153 Sm-DOTMP (CycloSam® ) is a newly-patented radiopharmaceutical for bone tumor treatment. DOTMP (1,4,7,10-tetraazacyclododecane-1,4,7,10-tetramethylene-phosphonate) is a macrocyclic chelating agent with superior binding properties to 153 Sm when compared with EDTMP (Quadramet™, used for palliative treatment of bone cancer). CycloSam® was administered at 1 mCi/kg (37 MBq/kg) in a prospective pilot study to seven dogs with bone cancer resulting in no myelosuppression. Then, 13 dogs were enrolled in a prospective clinical trial study using traditional 3+3 dose escalation and starting at 1.5 mCi/kg. Baseline evaluation included hematologic and biochemical testing, diagnosis confirmation, thoracic and limb radiographs, technetium-99 m-HDP bone scintigraphy, and 18 F-FDG PET scan (SUVmax). Toxicity (primary endpoint) was assessed through weekly blood counts and adverse events. Dogs received 1.5 mCi/kg (n = 4), 1.75 mCi/kg (n = 6), and 2 mCi/kg (n = 3) of 153 Sm-DOTMP. Dose-limiting neutropenia and thrombocytopenia were seen at 2 mCi/kg. No dose-limiting nonhematologic toxicities occurred. Efficacy (secondary endpoint) was assessed by objective lameness measurement (body-mounted inertial sensors), owner quality-of-life (QoL) questionnaire, and repeat PET scan. Objective lameness measurement improved in four dogs (53%-60% decrease) was equivocal in three dogs, and worsened in four dogs (66%-115% increase); two dogs were not evaluable.
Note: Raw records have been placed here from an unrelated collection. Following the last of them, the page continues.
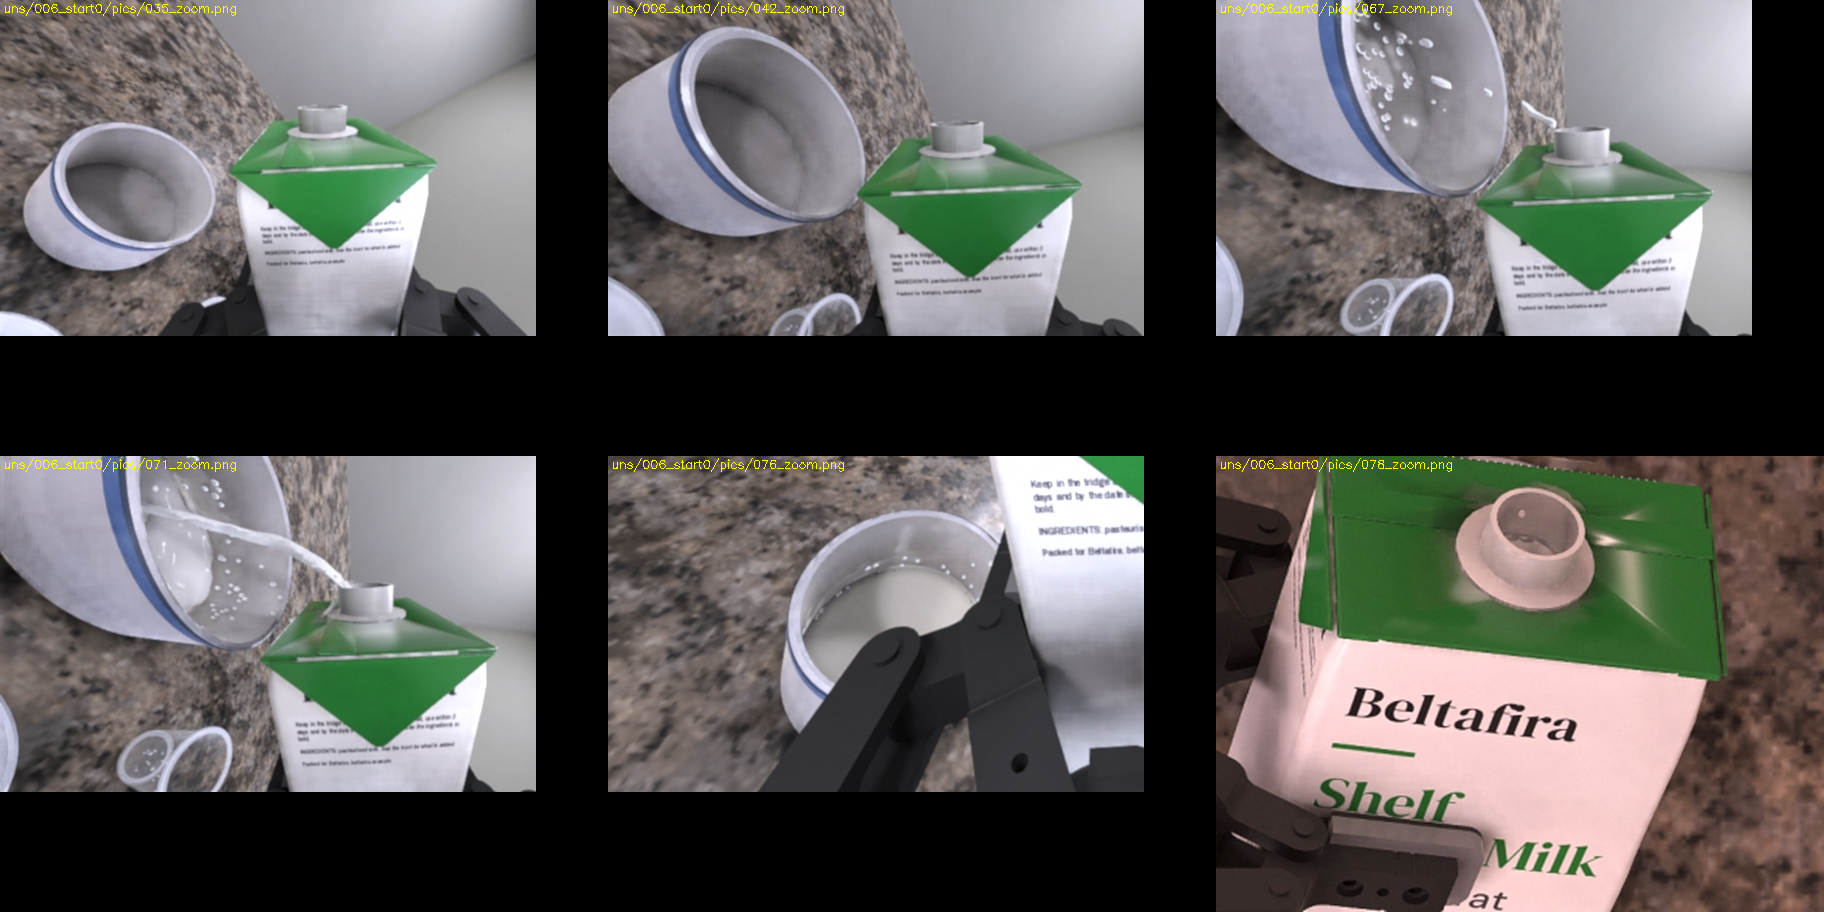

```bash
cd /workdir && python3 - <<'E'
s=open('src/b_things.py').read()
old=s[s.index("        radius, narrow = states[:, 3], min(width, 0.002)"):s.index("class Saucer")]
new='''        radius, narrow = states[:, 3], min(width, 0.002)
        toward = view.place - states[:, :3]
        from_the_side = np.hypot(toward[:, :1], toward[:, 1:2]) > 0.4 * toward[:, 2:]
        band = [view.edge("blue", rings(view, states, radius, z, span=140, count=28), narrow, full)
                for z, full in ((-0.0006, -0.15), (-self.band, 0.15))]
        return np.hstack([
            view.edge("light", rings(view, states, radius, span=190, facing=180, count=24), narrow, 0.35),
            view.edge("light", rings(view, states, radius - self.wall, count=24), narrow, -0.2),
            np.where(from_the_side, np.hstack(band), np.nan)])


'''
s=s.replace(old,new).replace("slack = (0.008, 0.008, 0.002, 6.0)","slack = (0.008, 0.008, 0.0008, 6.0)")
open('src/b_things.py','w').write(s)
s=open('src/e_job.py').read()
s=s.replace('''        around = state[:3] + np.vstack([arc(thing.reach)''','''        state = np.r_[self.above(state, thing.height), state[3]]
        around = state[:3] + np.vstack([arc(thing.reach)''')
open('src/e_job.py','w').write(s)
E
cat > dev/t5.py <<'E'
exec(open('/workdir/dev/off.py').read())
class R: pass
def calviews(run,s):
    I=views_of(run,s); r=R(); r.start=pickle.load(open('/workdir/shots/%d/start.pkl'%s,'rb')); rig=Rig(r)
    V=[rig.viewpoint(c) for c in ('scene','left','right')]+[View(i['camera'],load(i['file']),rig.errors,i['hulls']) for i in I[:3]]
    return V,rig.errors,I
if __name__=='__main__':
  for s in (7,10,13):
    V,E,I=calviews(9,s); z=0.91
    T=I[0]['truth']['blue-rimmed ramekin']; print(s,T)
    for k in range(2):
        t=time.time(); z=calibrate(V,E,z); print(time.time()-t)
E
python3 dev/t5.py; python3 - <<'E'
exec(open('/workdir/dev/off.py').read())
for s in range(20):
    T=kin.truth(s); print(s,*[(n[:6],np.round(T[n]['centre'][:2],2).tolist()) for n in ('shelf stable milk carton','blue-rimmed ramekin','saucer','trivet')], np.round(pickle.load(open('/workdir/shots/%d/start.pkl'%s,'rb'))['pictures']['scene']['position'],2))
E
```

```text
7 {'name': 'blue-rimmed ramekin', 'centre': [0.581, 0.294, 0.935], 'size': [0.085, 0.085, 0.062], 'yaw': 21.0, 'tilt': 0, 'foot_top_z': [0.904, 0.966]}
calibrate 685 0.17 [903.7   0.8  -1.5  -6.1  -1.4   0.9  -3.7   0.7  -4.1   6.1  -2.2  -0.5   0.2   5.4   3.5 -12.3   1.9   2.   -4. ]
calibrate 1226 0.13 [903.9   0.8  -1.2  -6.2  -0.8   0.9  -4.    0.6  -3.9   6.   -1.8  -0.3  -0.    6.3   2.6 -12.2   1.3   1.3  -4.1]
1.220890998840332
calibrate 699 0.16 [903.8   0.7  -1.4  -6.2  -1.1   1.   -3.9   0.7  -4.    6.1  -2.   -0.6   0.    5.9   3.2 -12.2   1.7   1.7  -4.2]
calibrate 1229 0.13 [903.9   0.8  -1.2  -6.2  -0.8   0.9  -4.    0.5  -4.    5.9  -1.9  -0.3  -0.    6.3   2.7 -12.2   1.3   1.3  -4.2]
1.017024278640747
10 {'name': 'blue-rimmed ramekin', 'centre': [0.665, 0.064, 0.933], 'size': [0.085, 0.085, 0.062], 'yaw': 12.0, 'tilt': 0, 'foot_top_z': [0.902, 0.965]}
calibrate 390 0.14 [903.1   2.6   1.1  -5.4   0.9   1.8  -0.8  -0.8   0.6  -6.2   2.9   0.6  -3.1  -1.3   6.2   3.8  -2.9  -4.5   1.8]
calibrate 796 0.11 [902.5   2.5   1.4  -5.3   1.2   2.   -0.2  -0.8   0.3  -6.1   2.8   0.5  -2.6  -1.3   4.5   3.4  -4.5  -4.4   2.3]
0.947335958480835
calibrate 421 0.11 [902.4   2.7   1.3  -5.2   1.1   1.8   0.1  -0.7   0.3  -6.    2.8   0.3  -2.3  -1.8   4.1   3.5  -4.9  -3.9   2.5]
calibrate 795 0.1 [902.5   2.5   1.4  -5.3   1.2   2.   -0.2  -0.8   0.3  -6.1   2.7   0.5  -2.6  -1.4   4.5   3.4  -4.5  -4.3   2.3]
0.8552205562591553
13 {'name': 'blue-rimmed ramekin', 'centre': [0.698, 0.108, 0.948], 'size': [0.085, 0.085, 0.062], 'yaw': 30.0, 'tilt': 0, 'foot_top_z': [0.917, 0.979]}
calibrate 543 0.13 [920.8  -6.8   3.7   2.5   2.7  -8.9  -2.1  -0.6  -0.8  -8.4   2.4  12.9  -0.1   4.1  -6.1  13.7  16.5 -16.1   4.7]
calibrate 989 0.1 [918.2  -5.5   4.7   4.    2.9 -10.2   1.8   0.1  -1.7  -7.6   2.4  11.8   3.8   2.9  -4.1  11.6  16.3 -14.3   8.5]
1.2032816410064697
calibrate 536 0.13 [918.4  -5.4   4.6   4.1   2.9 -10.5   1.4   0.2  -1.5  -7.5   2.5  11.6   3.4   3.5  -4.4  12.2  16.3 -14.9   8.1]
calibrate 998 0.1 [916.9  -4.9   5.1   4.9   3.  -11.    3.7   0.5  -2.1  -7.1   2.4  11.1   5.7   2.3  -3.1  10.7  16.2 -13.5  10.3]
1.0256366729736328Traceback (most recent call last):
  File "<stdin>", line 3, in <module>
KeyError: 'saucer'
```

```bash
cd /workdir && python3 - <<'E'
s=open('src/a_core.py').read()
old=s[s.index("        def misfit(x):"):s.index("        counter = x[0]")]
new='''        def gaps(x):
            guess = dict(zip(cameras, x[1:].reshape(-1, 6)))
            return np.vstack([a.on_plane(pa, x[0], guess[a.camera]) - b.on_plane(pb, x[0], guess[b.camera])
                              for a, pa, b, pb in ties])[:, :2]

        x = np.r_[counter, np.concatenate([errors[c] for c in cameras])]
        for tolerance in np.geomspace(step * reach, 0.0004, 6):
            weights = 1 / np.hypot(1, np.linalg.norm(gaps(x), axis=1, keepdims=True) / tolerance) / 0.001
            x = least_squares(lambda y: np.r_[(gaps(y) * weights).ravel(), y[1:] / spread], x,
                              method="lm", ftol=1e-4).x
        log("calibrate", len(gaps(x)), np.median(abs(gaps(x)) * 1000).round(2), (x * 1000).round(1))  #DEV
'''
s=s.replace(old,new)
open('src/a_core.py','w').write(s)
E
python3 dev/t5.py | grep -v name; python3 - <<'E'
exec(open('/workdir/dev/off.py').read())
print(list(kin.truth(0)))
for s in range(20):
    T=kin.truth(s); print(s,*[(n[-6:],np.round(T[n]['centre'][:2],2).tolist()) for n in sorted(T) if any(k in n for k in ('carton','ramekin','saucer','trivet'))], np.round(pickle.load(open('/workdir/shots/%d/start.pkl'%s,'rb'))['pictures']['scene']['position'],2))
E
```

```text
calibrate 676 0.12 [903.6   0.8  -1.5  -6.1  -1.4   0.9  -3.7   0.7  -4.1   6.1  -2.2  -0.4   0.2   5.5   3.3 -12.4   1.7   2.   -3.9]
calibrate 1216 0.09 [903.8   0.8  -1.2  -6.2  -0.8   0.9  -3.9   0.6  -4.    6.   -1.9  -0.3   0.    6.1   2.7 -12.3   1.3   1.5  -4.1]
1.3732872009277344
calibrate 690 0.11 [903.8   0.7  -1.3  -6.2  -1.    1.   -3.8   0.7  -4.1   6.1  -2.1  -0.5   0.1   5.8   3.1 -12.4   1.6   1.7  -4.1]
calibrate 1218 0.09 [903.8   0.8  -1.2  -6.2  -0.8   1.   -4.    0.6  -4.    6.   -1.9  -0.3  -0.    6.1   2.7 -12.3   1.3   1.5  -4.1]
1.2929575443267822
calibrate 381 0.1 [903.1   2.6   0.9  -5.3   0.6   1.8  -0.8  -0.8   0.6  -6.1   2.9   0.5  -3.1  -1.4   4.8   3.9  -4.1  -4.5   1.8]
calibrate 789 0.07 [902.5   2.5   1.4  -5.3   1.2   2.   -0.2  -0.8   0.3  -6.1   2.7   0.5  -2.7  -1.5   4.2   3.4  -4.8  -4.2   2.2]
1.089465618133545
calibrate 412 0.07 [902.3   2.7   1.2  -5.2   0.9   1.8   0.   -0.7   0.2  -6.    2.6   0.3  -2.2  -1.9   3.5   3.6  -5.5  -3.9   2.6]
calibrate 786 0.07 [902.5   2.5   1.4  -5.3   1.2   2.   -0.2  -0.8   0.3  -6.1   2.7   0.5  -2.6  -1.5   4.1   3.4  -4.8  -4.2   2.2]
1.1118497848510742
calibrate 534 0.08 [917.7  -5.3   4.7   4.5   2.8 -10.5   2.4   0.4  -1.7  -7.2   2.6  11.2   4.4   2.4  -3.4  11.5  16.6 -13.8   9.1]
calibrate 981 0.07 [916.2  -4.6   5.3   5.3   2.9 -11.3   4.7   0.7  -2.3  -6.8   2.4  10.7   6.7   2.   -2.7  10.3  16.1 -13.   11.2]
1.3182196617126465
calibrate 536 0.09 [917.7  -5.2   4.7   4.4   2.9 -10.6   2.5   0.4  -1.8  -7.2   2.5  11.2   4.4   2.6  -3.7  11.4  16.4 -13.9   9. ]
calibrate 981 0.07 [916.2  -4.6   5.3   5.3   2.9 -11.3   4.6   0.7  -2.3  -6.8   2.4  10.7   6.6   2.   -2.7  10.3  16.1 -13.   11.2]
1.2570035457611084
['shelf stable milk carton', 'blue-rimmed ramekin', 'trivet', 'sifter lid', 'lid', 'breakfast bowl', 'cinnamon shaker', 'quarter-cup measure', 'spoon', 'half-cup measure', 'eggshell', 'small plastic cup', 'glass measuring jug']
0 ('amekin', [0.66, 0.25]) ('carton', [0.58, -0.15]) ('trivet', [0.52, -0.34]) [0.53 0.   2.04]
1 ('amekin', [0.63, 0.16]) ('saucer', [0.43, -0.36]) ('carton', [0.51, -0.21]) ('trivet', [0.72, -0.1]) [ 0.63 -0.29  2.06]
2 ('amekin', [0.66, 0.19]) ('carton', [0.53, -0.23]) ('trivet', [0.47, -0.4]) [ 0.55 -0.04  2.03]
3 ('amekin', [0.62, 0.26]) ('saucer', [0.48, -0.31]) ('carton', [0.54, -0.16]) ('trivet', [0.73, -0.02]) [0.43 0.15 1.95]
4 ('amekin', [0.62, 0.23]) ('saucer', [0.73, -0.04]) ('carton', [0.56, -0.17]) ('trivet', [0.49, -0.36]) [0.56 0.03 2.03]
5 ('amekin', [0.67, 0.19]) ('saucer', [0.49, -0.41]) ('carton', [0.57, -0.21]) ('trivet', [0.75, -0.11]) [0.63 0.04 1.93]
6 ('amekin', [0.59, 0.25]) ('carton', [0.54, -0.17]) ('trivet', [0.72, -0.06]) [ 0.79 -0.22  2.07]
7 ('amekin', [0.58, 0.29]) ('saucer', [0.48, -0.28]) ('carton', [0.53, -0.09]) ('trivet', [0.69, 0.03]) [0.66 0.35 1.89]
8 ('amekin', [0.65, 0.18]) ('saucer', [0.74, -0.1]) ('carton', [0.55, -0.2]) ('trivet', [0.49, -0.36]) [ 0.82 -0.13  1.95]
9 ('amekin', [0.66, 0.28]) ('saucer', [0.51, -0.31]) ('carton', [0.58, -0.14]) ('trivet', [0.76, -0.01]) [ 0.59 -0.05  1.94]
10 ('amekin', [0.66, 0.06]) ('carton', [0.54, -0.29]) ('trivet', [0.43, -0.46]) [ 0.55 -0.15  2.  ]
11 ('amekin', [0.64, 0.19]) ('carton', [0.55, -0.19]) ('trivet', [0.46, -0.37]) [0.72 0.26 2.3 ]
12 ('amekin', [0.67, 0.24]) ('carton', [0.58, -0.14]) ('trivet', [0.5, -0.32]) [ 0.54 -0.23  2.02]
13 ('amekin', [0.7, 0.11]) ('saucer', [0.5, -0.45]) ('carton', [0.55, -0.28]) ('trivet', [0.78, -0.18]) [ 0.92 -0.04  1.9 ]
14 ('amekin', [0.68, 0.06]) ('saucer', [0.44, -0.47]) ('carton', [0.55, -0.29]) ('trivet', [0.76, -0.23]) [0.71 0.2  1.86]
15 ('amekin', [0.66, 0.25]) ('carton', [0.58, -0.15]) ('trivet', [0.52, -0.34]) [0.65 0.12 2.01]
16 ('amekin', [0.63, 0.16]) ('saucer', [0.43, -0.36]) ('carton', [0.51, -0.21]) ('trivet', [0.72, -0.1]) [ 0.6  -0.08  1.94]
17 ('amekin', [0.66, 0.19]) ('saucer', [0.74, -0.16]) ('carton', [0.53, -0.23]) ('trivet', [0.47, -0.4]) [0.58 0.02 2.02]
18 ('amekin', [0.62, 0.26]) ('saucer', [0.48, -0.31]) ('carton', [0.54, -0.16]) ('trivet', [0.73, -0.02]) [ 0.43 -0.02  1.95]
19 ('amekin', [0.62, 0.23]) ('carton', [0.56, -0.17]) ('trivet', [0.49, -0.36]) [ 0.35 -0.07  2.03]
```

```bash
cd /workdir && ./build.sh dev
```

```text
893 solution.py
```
Repeat 18 F-FDG PET scan results varied and change in lameness did not consistently correlate with SUVmax changes. QoL score worsened (n = 5) or was improved/stable (n = 7). Carboplatin chemotherapy (300 mg/m2 IV every 3 weeks ×4) started 4 weeks after 153 Sm-DOTMP injection. No dog died of chemotherapy-related complications. All dogs completed study monitoring. The recommended dose for CycloSam® in dogs is 1.75 mCi/kg, which resulted in some pain control with minimal toxicity and was safely combined with chemotherapy.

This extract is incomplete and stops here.